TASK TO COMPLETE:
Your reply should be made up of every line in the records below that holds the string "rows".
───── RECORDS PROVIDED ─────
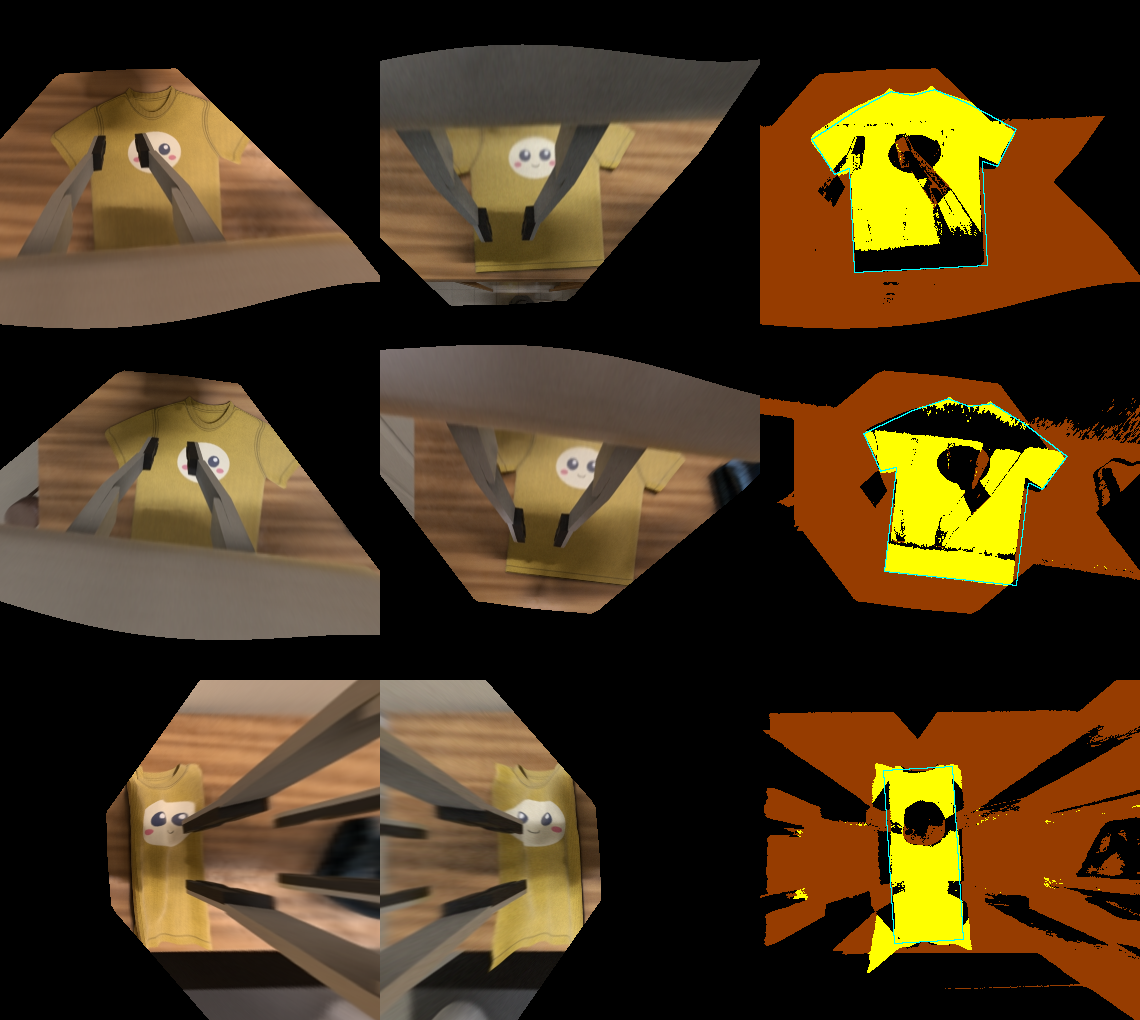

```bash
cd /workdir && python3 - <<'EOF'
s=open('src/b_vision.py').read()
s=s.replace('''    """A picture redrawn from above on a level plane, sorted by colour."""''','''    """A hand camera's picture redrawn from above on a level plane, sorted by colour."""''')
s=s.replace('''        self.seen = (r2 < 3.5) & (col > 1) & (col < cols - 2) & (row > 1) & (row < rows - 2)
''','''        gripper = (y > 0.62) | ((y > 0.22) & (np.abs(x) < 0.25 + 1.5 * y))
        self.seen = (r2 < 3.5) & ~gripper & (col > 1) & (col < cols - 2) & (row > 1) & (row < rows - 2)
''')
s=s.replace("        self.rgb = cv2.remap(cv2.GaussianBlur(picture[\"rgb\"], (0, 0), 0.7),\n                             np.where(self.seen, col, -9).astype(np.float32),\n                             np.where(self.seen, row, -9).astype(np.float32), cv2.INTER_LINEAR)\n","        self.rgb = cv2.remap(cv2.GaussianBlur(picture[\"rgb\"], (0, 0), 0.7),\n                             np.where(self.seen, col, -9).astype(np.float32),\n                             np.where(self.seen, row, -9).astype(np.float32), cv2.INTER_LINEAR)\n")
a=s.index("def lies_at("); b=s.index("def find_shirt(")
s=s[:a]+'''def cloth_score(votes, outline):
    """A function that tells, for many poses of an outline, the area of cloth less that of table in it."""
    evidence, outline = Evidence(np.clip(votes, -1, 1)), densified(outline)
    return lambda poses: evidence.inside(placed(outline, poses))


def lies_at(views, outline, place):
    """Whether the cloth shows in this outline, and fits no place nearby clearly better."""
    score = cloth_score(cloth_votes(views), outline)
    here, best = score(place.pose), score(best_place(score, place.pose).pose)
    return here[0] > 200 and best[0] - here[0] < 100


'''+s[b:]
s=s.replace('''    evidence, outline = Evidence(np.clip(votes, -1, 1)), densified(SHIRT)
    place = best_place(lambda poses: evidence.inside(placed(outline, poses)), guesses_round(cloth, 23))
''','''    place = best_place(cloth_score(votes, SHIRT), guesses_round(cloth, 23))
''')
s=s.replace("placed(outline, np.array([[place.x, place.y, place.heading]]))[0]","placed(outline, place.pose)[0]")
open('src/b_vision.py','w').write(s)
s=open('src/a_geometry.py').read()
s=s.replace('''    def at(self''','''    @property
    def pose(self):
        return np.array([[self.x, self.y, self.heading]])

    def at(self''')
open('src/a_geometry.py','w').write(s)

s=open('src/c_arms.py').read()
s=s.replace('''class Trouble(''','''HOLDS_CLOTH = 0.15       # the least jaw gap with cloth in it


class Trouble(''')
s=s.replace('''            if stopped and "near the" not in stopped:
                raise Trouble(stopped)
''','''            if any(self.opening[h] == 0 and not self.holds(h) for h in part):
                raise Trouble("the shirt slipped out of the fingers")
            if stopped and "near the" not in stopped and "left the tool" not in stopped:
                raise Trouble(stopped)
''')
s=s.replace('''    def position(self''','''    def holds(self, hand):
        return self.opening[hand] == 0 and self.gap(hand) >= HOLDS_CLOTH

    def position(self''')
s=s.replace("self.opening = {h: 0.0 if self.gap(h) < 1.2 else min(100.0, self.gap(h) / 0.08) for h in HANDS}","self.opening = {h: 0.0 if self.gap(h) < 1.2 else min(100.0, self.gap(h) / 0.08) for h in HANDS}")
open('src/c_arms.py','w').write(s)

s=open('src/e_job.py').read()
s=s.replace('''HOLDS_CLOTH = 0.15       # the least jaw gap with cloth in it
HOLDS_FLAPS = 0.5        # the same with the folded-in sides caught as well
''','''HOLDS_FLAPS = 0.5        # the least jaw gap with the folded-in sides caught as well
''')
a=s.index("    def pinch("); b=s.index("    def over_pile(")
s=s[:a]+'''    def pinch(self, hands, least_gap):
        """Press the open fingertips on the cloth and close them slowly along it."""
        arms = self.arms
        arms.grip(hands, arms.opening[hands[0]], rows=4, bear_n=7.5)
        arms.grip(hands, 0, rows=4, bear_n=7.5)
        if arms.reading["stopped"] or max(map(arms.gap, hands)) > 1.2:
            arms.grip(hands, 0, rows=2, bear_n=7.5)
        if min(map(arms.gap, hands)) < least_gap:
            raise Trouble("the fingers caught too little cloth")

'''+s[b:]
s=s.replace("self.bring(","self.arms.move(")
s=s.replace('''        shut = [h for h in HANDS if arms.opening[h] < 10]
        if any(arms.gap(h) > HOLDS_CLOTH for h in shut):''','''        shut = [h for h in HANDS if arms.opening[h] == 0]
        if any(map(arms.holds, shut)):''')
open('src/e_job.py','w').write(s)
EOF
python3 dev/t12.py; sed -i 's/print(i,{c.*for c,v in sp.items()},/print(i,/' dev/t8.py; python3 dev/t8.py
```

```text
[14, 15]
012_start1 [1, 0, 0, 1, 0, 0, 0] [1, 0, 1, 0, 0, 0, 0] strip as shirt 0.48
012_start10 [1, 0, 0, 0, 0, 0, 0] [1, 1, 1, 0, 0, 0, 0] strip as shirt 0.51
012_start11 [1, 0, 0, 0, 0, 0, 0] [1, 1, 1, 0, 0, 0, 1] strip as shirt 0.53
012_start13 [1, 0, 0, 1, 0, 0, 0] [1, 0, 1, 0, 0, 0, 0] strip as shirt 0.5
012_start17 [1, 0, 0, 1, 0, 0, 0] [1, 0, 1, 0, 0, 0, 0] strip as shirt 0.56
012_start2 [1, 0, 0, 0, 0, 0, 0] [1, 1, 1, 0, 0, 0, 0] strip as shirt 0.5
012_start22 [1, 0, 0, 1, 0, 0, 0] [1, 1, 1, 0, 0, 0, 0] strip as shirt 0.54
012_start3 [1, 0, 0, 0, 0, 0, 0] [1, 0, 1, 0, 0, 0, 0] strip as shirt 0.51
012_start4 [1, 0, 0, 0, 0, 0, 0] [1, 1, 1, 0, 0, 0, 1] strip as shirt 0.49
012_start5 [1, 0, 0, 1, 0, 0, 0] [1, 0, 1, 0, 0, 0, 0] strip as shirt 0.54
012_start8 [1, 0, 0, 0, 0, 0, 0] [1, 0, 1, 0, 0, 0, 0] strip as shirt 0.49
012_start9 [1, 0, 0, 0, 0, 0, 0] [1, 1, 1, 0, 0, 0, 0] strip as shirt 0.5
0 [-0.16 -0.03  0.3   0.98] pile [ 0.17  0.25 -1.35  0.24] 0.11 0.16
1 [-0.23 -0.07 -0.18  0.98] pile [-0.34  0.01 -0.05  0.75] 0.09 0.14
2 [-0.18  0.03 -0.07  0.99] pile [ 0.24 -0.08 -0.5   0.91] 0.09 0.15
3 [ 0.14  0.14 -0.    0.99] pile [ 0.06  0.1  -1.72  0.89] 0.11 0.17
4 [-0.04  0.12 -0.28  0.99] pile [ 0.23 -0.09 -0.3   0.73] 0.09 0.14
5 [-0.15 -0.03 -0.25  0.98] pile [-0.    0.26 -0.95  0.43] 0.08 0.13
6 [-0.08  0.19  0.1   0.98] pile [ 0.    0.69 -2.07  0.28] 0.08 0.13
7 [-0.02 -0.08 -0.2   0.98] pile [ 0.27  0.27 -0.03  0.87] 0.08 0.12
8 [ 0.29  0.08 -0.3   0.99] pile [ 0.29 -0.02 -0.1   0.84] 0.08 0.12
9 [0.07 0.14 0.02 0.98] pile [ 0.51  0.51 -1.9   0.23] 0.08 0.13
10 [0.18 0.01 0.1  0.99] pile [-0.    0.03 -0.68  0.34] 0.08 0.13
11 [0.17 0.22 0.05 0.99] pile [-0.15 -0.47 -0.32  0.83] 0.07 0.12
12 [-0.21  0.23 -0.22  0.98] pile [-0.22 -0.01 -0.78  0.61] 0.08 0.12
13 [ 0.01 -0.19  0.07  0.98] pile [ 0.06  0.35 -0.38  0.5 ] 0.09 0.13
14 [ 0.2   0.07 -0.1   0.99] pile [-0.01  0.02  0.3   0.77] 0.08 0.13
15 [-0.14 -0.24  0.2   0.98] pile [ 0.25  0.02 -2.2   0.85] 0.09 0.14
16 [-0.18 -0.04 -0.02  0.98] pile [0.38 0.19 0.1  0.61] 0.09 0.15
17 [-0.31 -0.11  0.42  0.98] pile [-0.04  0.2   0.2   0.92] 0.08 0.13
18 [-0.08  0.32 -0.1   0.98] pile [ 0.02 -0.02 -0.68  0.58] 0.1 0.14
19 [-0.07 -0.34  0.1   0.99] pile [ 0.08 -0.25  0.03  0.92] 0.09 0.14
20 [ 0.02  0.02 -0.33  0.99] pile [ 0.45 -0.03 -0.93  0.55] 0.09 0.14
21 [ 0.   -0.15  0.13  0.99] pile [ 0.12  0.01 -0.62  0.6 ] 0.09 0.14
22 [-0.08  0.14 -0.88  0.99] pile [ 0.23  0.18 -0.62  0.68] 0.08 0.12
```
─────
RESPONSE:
s=s.replace('''        self.seen = (r2 < 3.5) & (col > 1) & (col < cols - 2) & (row > 1) & (row < rows - 2)
        self.seen = (r2 < 3.5) & ~gripper & (col > 1) & (col < cols - 2) & (row > 1) & (row < rows - 2)
        arms.grip(hands, arms.opening[hands[0]], rows=4, bear_n=7.5)
        arms.grip(hands, 0, rows=4, bear_n=7.5)
            arms.grip(hands, 0, rows=2, bear_n=7.5)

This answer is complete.